One way to phrase van der Waerden's Theorem is:

For every finite coloring of $\mathbb N$ and every finite $F \subseteq \mathbb N$, there exist $a,b \in \mathbb N$ such that $a + b \cdot F$ is monochromatic.

In this question I ask about one possible extension of this theorem to $\omega_1$, which I call $(*)$. In this question I'm asking about another possible extension:

$(**)$ For every finite coloring of $\omega_1$ and every countable $C \subseteq \omega_1$, there exist $\alpha,\beta \in \omega_1$ such that $\alpha + \beta \cdot C$ is monochromatic.

It's fairly easy to show that $(**)$ is equivalent to:

$(**)'$ For every finite coloring of $\omega_1$ and every initial segment $I$ of $\omega_1$, there exist $\alpha,\beta \in \omega_1$ such that $\alpha + \beta \cdot I$ is monochromatic.

Question: Is $(**)$ consistent with ZFC?

Remark 1: Usually the elements of $\omega_1$ are also used to represent the initial segments of $\omega_1$ (i.e., every ordinal is the set of its predecessors).
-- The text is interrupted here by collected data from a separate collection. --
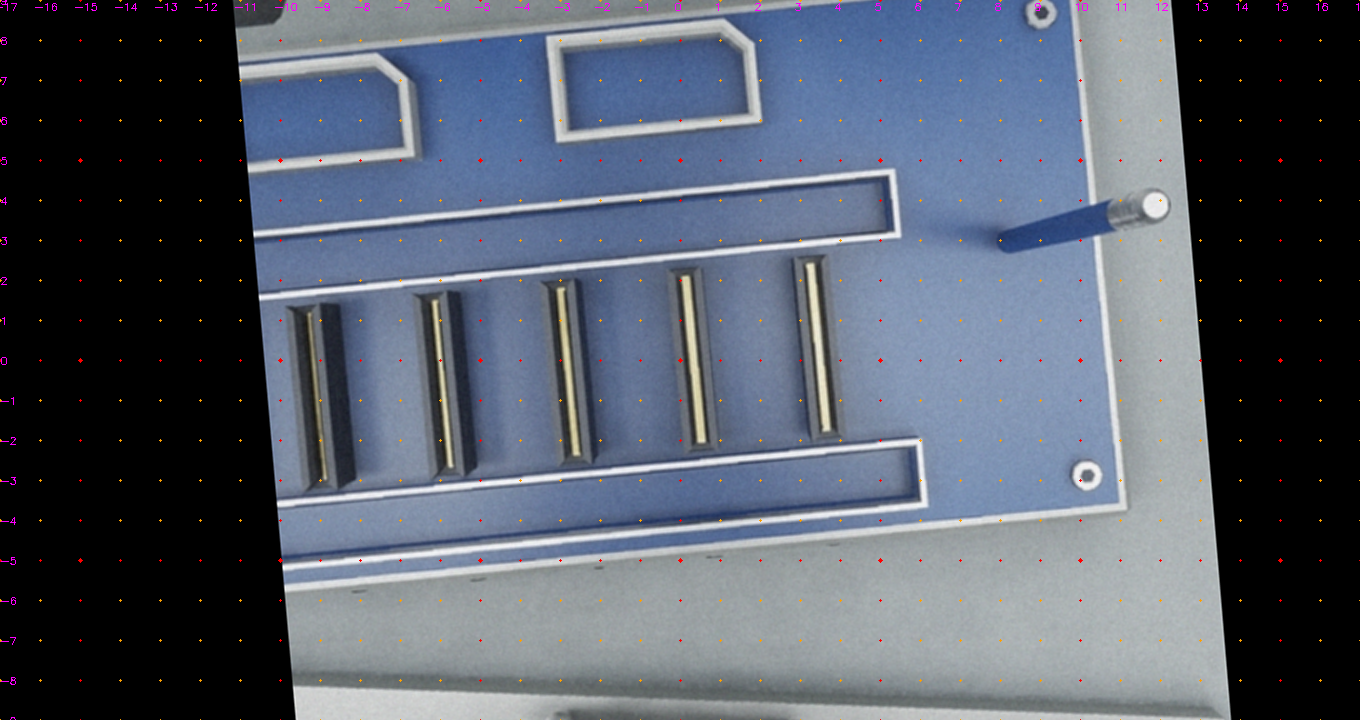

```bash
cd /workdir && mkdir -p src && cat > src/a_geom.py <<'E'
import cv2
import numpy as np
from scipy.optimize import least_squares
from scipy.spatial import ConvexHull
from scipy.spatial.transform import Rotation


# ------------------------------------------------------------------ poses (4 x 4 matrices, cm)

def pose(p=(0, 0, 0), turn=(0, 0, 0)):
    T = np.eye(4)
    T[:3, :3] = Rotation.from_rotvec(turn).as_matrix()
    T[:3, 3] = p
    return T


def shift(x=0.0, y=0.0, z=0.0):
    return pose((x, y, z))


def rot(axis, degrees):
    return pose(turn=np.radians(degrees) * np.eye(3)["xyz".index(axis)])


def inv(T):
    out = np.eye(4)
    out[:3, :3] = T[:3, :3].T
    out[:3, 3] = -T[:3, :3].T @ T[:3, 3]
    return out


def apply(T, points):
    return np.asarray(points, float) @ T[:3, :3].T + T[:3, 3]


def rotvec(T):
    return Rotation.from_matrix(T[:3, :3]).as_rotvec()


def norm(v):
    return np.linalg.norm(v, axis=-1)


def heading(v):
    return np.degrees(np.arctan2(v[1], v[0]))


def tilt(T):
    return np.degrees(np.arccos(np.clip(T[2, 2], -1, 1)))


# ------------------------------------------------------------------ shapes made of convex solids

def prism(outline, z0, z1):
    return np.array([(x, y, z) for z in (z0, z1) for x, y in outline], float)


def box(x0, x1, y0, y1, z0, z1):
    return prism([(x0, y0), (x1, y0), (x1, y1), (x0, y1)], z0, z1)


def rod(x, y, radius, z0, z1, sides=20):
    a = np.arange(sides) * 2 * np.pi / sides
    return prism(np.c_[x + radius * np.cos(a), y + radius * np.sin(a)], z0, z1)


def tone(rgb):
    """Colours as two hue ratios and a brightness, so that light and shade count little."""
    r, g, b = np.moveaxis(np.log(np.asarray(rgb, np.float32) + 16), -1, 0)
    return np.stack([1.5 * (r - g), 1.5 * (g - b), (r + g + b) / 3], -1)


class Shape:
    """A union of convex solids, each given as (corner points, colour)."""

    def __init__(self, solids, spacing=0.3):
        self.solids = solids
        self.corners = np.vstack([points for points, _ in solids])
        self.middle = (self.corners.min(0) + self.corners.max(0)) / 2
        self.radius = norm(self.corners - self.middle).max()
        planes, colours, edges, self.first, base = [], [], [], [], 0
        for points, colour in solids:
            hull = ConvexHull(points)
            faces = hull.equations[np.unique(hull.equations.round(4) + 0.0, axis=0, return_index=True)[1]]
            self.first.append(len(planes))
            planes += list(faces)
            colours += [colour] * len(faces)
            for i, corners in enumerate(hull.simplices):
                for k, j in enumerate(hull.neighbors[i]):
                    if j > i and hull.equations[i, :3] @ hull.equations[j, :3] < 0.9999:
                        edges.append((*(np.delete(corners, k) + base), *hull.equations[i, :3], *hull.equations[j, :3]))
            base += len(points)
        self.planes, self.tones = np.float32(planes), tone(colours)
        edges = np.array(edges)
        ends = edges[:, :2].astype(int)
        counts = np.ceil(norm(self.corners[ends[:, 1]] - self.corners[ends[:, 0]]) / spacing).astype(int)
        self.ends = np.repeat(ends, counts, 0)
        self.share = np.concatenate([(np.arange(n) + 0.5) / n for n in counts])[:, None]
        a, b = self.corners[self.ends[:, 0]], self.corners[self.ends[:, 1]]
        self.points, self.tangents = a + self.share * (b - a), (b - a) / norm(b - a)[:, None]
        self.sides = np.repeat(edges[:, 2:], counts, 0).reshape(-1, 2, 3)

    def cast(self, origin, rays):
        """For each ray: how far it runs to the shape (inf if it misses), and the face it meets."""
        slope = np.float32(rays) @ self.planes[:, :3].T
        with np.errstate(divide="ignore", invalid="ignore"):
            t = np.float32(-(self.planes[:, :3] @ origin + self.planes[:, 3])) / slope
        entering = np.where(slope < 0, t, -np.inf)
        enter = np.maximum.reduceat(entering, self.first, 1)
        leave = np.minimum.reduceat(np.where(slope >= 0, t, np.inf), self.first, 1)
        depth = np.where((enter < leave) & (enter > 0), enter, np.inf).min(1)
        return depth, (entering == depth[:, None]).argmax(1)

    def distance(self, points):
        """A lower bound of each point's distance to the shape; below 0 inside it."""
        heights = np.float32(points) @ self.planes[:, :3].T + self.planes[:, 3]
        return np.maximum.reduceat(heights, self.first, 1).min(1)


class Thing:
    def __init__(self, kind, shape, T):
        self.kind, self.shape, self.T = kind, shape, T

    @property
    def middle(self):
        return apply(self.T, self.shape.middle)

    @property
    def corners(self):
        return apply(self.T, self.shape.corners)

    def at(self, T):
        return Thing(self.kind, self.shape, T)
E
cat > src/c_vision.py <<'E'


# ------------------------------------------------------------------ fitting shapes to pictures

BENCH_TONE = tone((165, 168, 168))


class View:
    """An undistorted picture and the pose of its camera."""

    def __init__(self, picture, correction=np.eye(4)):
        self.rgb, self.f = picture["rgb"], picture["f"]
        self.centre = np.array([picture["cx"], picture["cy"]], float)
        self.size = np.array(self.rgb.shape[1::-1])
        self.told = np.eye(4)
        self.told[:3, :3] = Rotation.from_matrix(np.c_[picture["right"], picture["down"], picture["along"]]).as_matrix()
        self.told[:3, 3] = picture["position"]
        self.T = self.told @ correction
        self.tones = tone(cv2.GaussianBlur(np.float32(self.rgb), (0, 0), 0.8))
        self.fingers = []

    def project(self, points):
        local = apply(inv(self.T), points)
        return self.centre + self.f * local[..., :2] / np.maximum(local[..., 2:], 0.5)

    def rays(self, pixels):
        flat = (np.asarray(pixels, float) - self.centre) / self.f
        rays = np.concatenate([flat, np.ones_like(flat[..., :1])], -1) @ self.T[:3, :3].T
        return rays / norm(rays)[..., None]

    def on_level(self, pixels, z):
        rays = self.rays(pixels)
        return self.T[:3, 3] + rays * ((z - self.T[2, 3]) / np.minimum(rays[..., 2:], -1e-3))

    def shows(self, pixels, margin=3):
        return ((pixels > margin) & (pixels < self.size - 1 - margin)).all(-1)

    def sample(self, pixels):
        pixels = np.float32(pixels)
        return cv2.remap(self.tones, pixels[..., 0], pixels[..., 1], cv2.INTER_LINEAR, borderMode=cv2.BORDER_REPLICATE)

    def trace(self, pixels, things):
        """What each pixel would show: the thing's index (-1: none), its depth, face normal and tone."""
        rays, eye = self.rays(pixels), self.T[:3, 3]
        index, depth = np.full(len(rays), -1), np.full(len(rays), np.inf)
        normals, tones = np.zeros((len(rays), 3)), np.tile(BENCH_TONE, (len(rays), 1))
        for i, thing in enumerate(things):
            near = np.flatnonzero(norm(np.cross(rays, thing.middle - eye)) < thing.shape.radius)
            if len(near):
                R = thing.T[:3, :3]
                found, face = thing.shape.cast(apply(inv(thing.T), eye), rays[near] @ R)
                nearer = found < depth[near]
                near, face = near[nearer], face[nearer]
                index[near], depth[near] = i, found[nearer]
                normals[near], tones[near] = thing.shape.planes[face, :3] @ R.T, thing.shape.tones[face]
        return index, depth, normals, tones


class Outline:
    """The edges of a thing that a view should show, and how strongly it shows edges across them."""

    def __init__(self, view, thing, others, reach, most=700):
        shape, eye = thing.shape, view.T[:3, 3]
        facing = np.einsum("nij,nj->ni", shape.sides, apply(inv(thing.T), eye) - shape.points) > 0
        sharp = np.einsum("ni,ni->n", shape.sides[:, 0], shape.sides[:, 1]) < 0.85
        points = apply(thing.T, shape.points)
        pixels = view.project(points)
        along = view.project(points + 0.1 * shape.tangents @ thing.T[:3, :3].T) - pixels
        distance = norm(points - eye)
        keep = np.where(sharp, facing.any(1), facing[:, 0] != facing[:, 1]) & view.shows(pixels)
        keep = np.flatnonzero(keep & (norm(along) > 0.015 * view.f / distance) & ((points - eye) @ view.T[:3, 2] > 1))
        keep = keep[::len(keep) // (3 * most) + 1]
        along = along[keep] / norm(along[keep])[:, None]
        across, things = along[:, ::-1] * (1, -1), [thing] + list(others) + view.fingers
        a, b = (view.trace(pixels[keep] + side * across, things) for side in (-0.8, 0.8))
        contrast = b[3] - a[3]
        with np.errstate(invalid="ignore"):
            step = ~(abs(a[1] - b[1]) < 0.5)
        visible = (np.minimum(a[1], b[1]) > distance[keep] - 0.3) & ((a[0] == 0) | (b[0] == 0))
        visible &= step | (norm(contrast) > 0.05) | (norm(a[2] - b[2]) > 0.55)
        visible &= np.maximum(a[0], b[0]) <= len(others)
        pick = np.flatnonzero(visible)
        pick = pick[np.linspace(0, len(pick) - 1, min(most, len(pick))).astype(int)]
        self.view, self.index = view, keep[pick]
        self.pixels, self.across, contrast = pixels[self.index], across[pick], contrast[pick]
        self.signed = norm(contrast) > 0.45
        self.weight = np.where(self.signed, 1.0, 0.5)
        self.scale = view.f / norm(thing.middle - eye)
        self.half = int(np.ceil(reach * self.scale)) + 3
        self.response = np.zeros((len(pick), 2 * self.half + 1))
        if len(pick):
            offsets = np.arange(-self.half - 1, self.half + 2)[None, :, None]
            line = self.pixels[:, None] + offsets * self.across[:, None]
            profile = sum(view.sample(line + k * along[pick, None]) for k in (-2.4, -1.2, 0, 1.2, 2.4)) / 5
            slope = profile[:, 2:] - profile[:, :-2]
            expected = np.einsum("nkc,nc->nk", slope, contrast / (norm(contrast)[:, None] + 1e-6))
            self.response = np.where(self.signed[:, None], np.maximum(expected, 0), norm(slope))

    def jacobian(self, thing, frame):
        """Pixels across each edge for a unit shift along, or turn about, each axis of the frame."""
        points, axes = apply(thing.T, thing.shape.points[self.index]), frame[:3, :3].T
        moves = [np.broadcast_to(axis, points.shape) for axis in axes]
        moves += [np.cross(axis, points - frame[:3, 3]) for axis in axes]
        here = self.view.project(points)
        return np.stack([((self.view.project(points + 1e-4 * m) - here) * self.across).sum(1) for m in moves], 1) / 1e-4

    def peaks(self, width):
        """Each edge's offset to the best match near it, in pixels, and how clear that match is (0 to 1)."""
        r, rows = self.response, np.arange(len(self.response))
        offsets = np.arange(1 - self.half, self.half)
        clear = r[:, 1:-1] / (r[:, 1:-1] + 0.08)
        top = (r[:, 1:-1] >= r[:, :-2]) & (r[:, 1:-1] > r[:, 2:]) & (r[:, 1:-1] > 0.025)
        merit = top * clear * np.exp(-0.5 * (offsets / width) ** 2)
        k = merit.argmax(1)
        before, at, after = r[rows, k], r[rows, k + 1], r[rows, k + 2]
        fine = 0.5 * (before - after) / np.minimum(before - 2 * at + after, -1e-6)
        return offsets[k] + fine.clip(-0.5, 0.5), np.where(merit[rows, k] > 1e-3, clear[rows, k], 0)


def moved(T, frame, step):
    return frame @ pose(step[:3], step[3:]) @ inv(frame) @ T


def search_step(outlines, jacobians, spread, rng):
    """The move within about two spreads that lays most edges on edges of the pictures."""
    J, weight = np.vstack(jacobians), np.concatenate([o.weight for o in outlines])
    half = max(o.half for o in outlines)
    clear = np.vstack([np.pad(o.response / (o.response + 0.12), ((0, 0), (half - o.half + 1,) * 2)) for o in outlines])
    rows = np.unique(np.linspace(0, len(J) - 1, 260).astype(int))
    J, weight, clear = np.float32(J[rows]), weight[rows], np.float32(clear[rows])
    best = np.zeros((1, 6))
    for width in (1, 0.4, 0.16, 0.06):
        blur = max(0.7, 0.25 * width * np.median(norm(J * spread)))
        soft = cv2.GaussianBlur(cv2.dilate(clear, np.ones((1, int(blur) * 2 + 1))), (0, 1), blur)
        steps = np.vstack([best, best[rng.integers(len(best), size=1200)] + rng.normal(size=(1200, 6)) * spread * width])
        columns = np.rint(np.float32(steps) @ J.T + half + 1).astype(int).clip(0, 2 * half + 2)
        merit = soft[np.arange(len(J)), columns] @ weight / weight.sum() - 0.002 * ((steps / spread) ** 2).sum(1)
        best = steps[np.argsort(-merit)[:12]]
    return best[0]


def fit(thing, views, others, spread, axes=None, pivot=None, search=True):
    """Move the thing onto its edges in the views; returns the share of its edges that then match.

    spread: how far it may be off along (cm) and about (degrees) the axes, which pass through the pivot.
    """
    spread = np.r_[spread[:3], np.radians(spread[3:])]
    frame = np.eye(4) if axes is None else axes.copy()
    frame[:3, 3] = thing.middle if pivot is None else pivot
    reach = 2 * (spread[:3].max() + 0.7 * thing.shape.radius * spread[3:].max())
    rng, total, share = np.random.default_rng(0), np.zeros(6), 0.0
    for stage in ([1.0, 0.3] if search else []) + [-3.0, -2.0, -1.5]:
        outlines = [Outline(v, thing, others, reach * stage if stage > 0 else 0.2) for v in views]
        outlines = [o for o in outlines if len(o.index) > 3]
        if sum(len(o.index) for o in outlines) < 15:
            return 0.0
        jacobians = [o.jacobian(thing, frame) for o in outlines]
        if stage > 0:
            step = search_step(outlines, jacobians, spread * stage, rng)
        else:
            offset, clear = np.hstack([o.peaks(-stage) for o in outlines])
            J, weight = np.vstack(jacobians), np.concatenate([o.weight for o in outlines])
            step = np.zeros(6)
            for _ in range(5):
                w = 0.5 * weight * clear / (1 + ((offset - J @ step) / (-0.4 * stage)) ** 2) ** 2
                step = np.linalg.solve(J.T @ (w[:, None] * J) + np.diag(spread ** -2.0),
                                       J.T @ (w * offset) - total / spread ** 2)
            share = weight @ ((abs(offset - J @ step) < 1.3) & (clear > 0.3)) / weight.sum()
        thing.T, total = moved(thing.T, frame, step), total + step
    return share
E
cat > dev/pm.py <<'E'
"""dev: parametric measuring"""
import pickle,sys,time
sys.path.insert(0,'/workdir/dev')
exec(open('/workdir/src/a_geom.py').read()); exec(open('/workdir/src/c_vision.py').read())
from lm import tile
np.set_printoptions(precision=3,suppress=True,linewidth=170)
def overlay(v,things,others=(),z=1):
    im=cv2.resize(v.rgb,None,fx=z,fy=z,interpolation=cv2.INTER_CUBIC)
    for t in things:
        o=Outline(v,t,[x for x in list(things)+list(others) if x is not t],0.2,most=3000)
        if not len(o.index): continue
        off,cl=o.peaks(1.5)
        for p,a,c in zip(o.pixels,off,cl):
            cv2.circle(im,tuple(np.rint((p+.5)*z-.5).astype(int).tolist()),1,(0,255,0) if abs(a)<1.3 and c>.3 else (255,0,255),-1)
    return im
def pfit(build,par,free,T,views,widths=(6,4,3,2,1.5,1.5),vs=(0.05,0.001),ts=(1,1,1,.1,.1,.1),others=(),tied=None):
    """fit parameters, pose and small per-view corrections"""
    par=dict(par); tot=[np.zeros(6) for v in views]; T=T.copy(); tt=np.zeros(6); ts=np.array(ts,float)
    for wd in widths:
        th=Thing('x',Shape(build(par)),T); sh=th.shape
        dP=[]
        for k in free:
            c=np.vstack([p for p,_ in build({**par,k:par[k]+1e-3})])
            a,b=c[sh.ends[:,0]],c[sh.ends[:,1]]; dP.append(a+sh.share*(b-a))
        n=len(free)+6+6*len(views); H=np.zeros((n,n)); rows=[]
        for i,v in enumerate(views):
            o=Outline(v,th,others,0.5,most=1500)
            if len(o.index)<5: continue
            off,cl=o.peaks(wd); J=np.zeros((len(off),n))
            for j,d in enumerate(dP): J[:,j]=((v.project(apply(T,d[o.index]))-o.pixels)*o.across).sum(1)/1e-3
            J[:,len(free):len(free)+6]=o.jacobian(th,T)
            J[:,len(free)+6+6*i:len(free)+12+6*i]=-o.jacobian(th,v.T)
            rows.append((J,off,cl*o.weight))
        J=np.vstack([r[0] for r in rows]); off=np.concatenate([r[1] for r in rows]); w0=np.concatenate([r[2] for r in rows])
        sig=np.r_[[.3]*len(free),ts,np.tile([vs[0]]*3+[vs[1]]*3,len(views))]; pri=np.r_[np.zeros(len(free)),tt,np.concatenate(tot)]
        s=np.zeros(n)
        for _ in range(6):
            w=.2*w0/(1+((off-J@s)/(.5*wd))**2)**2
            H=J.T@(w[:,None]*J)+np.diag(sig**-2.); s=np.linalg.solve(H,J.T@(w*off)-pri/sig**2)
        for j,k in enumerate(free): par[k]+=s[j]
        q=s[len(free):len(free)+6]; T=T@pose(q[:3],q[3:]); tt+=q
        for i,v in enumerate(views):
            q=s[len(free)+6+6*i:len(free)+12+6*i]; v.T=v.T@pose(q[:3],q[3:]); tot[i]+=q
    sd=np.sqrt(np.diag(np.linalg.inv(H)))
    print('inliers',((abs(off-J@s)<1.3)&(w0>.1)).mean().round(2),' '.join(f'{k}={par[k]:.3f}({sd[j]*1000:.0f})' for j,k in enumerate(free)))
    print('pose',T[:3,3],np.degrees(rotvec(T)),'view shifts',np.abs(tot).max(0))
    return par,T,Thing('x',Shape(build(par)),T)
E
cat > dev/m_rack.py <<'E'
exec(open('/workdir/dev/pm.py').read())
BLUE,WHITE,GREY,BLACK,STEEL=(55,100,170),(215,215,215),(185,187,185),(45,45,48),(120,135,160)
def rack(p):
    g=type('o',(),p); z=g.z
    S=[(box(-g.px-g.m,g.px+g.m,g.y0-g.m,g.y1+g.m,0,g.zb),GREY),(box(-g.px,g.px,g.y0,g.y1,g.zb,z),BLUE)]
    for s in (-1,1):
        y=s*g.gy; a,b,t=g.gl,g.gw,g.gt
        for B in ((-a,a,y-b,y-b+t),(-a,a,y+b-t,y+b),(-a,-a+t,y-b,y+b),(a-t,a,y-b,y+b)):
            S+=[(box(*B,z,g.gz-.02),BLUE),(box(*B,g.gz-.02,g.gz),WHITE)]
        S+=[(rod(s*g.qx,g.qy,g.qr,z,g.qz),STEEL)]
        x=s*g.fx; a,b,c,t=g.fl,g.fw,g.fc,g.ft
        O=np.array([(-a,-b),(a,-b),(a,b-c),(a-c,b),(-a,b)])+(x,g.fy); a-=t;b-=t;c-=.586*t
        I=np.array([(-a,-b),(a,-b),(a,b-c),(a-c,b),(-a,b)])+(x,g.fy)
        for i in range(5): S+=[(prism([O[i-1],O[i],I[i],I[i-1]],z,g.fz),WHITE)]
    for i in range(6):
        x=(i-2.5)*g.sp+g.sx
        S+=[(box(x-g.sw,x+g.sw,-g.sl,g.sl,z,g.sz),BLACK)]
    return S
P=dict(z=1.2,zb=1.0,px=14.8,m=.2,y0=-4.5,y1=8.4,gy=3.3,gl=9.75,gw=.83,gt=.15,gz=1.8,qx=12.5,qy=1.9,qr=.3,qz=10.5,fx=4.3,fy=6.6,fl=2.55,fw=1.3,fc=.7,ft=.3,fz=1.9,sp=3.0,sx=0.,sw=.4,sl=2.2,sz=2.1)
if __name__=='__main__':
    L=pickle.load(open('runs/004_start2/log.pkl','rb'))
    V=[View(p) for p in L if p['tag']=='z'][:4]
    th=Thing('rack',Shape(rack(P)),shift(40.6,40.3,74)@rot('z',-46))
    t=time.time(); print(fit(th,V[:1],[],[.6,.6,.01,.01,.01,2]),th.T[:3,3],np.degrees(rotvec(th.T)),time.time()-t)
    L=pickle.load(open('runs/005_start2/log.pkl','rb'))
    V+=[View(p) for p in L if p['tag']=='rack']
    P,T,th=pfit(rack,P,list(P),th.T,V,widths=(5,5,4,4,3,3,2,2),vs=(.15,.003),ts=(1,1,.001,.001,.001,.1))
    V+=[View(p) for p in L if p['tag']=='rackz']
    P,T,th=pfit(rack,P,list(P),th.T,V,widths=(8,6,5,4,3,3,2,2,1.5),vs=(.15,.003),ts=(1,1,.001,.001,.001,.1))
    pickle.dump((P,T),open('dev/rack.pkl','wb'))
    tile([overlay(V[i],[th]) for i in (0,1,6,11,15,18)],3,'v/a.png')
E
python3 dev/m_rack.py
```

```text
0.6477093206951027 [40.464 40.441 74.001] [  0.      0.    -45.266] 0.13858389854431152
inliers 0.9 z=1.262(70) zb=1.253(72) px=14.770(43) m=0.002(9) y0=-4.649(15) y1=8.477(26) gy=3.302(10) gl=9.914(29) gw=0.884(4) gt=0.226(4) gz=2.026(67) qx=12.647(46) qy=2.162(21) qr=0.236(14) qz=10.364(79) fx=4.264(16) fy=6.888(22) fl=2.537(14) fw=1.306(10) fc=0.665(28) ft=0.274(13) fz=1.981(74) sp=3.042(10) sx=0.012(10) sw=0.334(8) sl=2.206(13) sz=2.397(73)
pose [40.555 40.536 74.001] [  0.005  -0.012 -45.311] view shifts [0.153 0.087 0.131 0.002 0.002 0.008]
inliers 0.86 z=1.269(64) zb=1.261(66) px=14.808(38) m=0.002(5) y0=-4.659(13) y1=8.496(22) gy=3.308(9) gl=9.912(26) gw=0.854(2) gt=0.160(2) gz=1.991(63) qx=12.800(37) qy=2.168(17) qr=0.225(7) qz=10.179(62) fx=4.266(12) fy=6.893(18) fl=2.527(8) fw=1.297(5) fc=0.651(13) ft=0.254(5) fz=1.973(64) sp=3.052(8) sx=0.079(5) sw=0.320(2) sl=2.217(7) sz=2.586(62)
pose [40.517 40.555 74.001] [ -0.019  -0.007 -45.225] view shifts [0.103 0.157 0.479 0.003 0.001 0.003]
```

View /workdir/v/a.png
That seems confusing here, which is why I'm using $I$.

Remark 2: The negation of $(**)$ is consistent with ZFC. To see this, force with finite partial functions $\omega_1 \rightarrow 2$ (i.e., add $\aleph_1$ Cohen reals). Interpret the generic object as a $2$-coloring of $\omega_1$. A simple argument using dense sets shows that for every infinite initial segment $I$ and every $\alpha, \beta$, $\alpha + \beta \cdot I$ cannot be monochromatic. In fact, since this argument mentions only $\aleph_1$ dense sets and the forcing is ccc, the same argument shows that $(**)$ is incompatible with MA.

Remark 3: If some coloring gives a counterexample to $(**)$ in one model of set theory, it continues to give a counterexample in any larger model. In other words, $(**)$ is downward-absolute. Thus, to give a negative answer to my question, it's enough to show that $(**)$ is inconsistent with $V = L$. Conversely, a positive answer to my question means that $(**)$ is consistent with $V = L$. This means that (most likely) the only way to get a positive answer is to show that $V = L$ implies $(**)$. In other words, what I'm really asking is:

Alternate version of question: Does $(**)$ hold in $L$?